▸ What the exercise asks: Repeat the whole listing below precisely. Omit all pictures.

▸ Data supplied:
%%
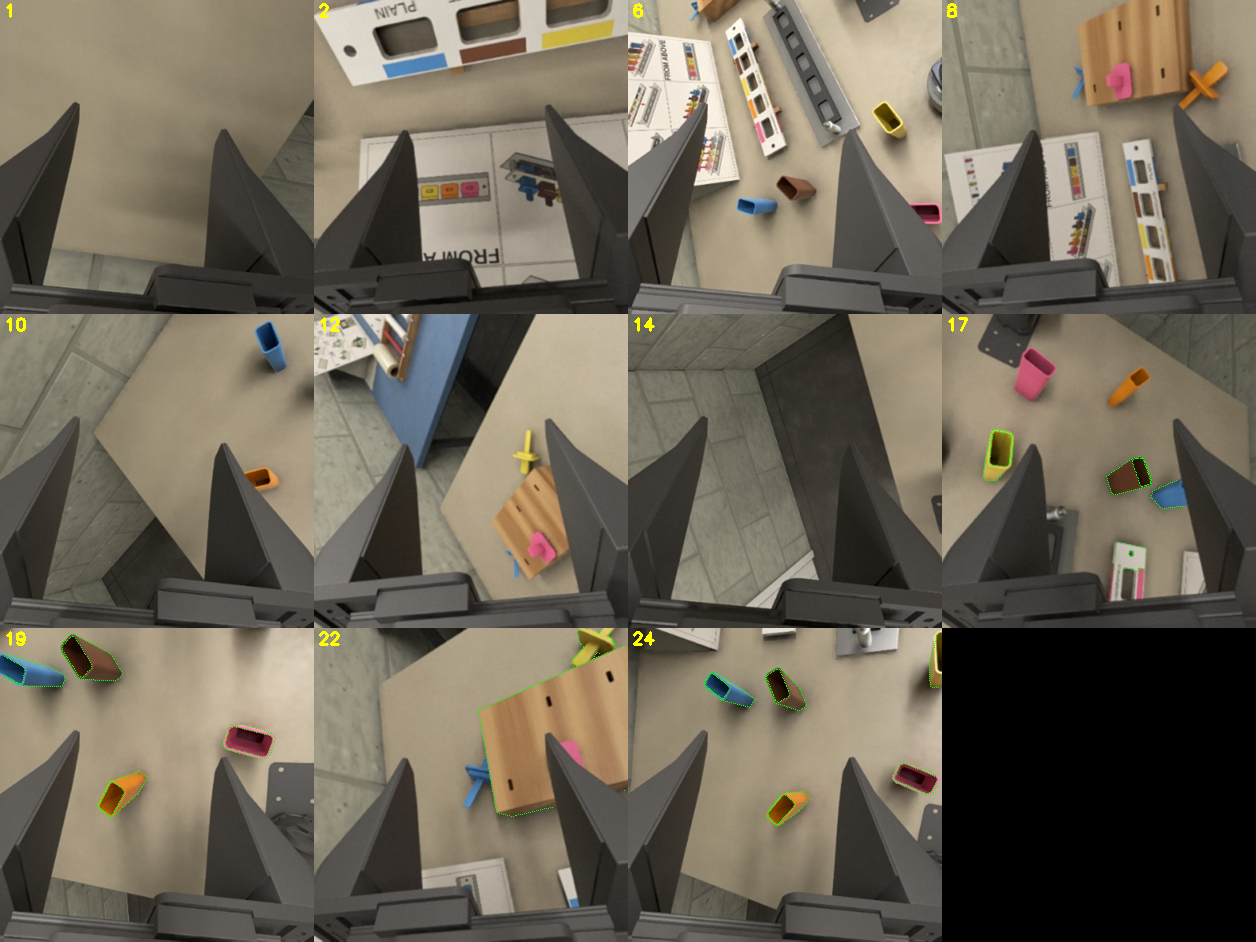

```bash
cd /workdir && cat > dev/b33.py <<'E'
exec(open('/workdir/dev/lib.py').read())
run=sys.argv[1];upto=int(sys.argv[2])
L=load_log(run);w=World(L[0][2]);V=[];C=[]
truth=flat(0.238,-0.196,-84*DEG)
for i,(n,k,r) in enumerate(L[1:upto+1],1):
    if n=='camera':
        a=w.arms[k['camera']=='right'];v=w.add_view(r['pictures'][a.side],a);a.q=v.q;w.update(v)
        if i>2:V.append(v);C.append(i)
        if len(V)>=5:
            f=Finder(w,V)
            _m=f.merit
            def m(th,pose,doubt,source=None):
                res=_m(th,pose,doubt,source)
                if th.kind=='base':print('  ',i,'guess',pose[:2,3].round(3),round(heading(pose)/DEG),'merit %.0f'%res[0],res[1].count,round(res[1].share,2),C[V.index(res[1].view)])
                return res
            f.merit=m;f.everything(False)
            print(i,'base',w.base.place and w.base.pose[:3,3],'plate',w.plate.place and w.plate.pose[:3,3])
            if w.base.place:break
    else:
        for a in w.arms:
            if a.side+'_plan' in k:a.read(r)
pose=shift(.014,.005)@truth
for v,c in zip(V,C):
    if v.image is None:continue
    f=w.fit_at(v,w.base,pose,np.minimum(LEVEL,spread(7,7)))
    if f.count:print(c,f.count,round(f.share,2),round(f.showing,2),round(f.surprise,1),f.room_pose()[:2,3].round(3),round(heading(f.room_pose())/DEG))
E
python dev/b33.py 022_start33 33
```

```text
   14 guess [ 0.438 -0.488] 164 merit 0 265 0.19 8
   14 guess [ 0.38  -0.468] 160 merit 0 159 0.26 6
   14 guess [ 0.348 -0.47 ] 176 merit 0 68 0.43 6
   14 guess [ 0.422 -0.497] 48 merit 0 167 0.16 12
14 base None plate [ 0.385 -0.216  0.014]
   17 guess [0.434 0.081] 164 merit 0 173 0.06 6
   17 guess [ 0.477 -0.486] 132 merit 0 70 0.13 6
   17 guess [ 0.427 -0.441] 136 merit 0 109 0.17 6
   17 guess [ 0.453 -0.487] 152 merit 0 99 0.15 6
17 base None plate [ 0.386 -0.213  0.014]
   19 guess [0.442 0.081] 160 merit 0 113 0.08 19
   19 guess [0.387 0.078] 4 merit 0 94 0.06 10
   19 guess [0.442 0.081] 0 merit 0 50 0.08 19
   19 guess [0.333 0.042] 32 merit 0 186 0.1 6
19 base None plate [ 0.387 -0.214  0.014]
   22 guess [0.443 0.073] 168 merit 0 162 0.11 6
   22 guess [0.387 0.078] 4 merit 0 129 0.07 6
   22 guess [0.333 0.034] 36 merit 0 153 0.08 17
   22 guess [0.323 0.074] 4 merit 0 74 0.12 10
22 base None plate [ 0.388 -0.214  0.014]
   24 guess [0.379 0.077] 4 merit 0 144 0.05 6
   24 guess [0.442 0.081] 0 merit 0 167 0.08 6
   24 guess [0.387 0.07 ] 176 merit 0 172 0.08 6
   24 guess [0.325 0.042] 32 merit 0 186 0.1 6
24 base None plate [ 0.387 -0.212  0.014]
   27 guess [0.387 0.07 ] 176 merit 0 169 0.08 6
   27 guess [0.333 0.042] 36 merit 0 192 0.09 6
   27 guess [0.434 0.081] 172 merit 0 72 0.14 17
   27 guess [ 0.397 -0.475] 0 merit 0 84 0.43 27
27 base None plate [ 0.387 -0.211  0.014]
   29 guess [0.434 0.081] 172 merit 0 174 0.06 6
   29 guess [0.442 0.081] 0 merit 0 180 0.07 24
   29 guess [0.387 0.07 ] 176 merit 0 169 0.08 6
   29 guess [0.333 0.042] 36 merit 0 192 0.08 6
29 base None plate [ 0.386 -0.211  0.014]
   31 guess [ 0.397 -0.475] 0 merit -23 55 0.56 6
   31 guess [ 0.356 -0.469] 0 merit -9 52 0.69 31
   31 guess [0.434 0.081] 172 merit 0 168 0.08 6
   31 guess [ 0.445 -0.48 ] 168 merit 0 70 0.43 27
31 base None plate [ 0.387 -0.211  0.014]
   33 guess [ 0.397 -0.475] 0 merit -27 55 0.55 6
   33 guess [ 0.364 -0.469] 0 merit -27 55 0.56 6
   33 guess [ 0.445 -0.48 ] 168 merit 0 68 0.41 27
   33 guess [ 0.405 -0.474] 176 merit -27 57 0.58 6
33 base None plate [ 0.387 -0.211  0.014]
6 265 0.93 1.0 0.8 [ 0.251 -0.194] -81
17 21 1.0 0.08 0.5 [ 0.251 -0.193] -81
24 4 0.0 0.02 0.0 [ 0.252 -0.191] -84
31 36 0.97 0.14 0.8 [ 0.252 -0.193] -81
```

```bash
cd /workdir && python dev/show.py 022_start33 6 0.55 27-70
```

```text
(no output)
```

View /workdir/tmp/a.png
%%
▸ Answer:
```bash
cd /workdir && cat > dev/b33.py <<'E'
exec(open('/workdir/dev/lib.py').read())
run=sys.argv[1];upto=int(sys.argv[2])
L=load_log(run);w=World(L[0][2]);V=[];C=[]
truth=flat(0.238,-0.196,-84*DEG)
for i,(n,k,r) in enumerate(L[1:upto+1],1):
    if n=='camera':
        a=w.arms[k['camera']=='right'];v=w.add_view(r['pictures'][a.side],a);a.q=v.q;w.update(v)
        if i>2:V.append(v);C.append(i)
        if len(V)>=5:
            f=Finder(w,V)
            _m=f.merit
            def m(th,pose,doubt,source=None):
                res=_m(th,pose,doubt,source)
                if th.kind=='base':print('  ',i,'guess',pose[:2,3].round(3),round(heading(pose)/DEG),'merit %.0f'%res[0],res[1].count,round(res[1].share,2),C[V.index(res[1].view)])
                return res
            f.merit=m;f.everything(False)
            print(i,'base',w.base.place and w.base.pose[:3,3],'plate',w.plate.place and w.plate.pose[:3,3])
            if w.base.place:break
    else:
        for a in w.arms:
            if a.side+'_plan' in k:a.read(r)
pose=shift(.014,.005)@truth
for v,c in zip(V,C):
    if v.image is None:continue
    f=w.fit_at(v,w.base,pose,np.minimum(LEVEL,spread(7,7)))
    if f.count:print(c,f.count,round(f.share,2),round(f.showing,2),round(f.surprise,1),f.room_pose()[:2,3].round(3),round(heading(f.room_pose())/DEG))
E
python dev/b33.py 022_start33 33
```

```text
   14 guess [ 0.438 -0.488] 164 merit 0 265 0.19 8
   14 guess [ 0.38  -0.468] 160 merit 0 159 0.26 6
   14 guess [ 0.348 -0.47 ] 176 merit 0 68 0.43 6
   14 guess [ 0.422 -0.497] 48 merit 0 167 0.16 12
14 base None plate [ 0.385 -0.216  0.014]
   17 guess [0.434 0.081] 164 merit 0 173 0.06 6
   17 guess [ 0.477 -0.486] 132 merit 0 70 0.13 6
   17 guess [ 0.427 -0.441] 136 merit 0 109 0.17 6
   17 guess [ 0.453 -0.487] 152 merit 0 99 0.15 6
17 base None plate [ 0.386 -0.213  0.014]
   19 guess [0.442 0.081] 160 merit 0 113 0.08 19
   19 guess [0.387 0.078] 4 merit 0 94 0.06 10
   19 guess [0.442 0.081] 0 merit 0 50 0.08 19
   19 guess [0.333 0.042] 32 merit 0 186 0.1 6
19 base None plate [ 0.387 -0.214  0.014]
   22 guess [0.443 0.073] 168 merit 0 162 0.11 6
   22 guess [0.387 0.078] 4 merit 0 129 0.07 6
   22 guess [0.333 0.034] 36 merit 0 153 0.08 17
   22 guess [0.323 0.074] 4 merit 0 74 0.12 10
22 base None plate [ 0.388 -0.214  0.014]
   24 guess [0.379 0.077] 4 merit 0 144 0.05 6
   24 guess [0.442 0.081] 0 merit 0 167 0.08 6
   24 guess [0.387 0.07 ] 176 merit 0 172 0.08 6
   24 guess [0.325 0.042] 32 merit 0 186 0.1 6
24 base None plate [ 0.387 -0.212  0.014]
   27 guess [0.387 0.07 ] 176 merit 0 169 0.08 6
   27 guess [0.333 0.042] 36 merit 0 192 0.09 6
   27 guess [0.434 0.081] 172 merit 0 72 0.14 17
   27 guess [ 0.397 -0.475] 0 merit 0 84 0.43 27
27 base None plate [ 0.387 -0.211  0.014]
   29 guess [0.434 0.081] 172 merit 0 174 0.06 6
   29 guess [0.442 0.081] 0 merit 0 180 0.07 24
   29 guess [0.387 0.07 ] 176 merit 0 169 0.08 6
   29 guess [0.333 0.042] 36 merit 0 192 0.08 6
29 base None plate [ 0.386 -0.211  0.014]
   31 guess [ 0.397 -0.475] 0 merit -23 55 0.56 6
   31 guess [ 0.356 -0.469] 0 merit -9 52 0.69 31
   31 guess [0.434 0.081] 172 merit 0 168 0.08 6
   31 guess [ 0.445 -0.48 ] 168 merit 0 70 0.43 27
31 base None plate [ 0.387 -0.211  0.014]
   33 guess [ 0.397 -0.475] 0 merit -27 55 0.55 6
   33 guess [ 0.364 -0.469] 0 merit -27 55 0.56 6
   33 guess [ 0.445 -0.48 ] 168 merit 0 68 0.41 27
   33 guess [ 0.405 -0.474] 176 merit -27 57 0.58 6
33 base None plate [ 0.387 -0.211  0.014]
6 265 0.93 1.0 0.8 [ 0.251 -0.194] -81
17 21 1.0 0.08 0.5 [ 0.251 -0.193] -81
24 4 0.0 0.02 0.0 [ 0.252 -0.191] -84
31 36 0.97 0.14 0.8 [ 0.252 -0.193] -81
```

```bash
cd /workdir && python dev/show.py 022_start33 6 0.55 27-70
```

```text
(no output)
```

View /workdir/tmp/a.png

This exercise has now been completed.